My best week so far in picking the games straight up was Week 2 ... I was 11-4. I sucked with my picks in Weeks 1 and 3.

Yeah, I'm pessimistic this week. I look at what the Jags did to Pittsburgh's "Fast" Willie Parker and that vaunted Steeler O-line -- held them to 26 yards rushing. Then, take a look at what they did to Peyton Manning and the Colts in Indy: 48 yards rushing, and limited Manning's production to a very un-Peyton like 14 for 31 and 219 yards passing.

Now tell me, what in anyone's right mind could convince me that our offense -- which struggled against the Vikings, was stopped cold in Dallas, with all the penalties they've racked up -- can run the ball, and pass it effectively against Stroud, Henderson and the other guys that make up one of the top defenses in the league?

I've seen nothing to make me believe otherwise. The only thing I can hope for is for the Jags to have an "off" day.

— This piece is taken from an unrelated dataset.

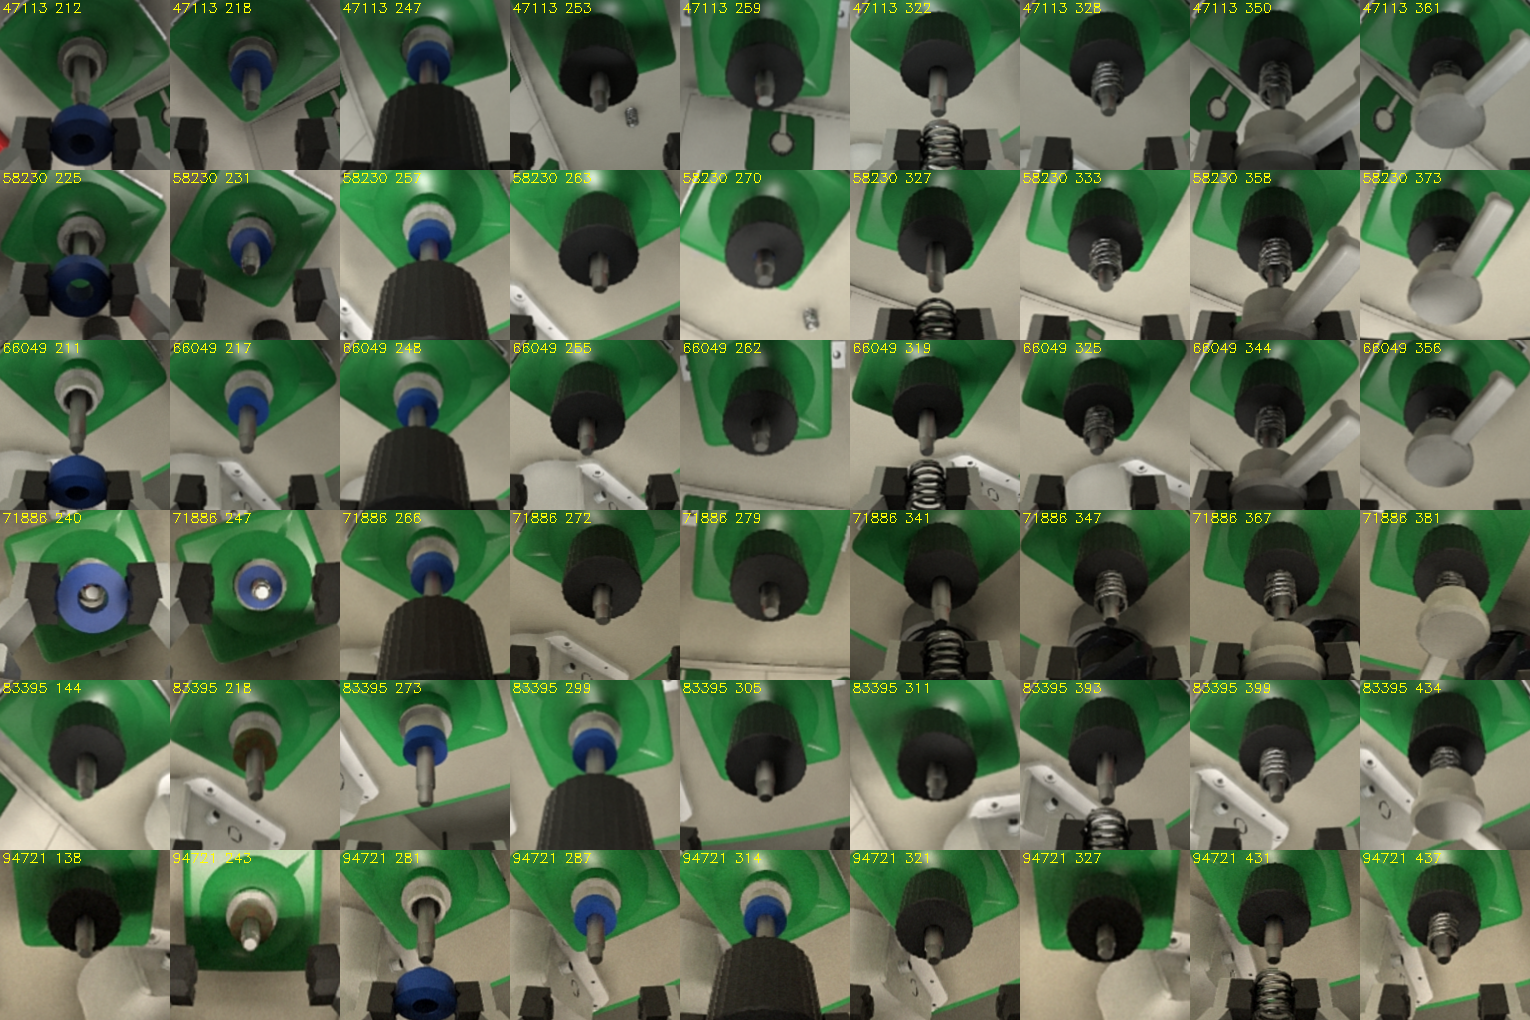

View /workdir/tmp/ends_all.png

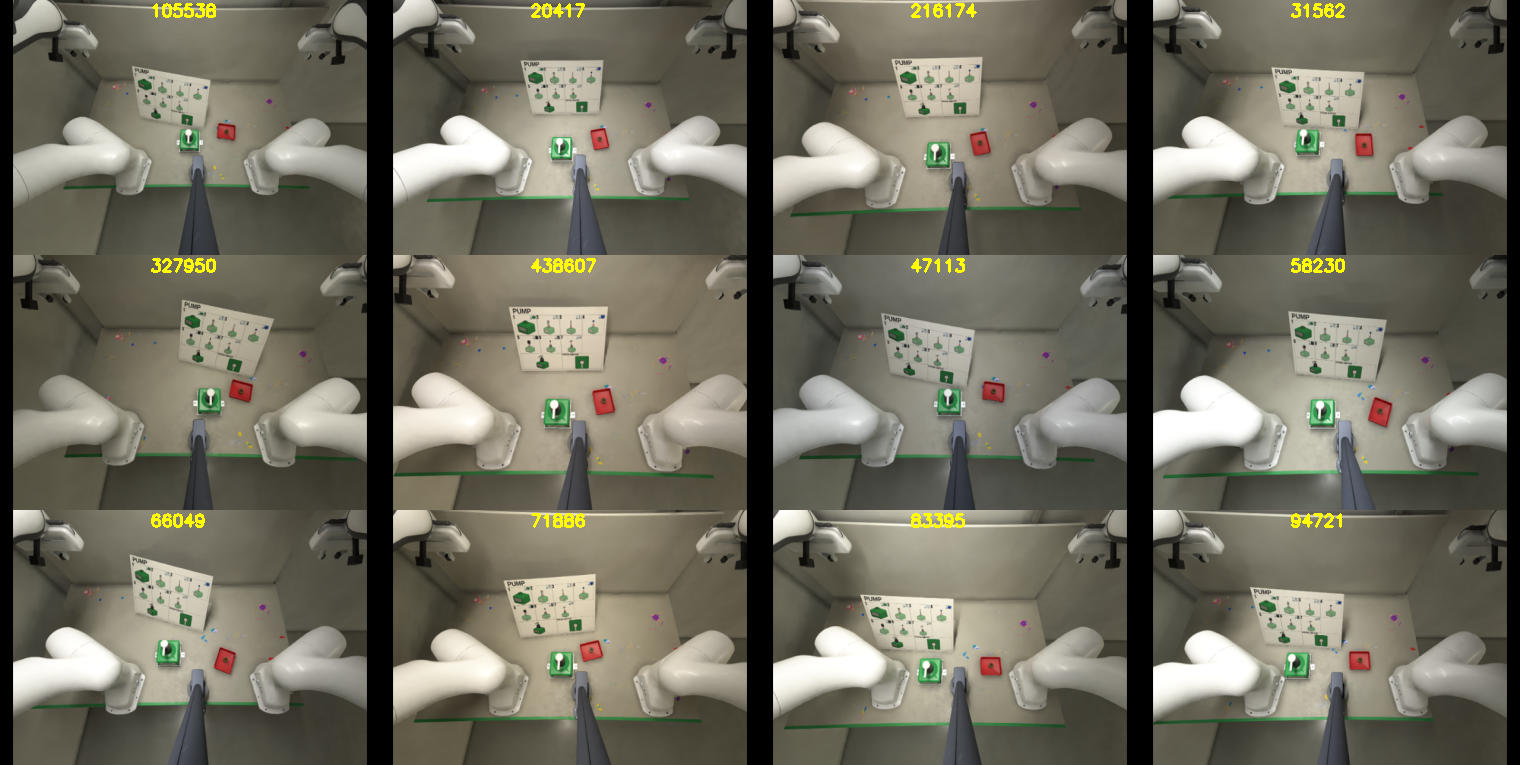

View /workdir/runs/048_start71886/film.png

Huh? WTF? Your post pancakes me. You have never thought about coaching I would bet. If you were the OC would you be thinking about what the D is going to call or do? Thank the Almighty that we have Saunders and not you, the O calls, runs, and executes the play. The D reacts.
"have an off day" I hope our offense does not have to worry about them having an "off day" and if that happens, holy shinoly the D does not either.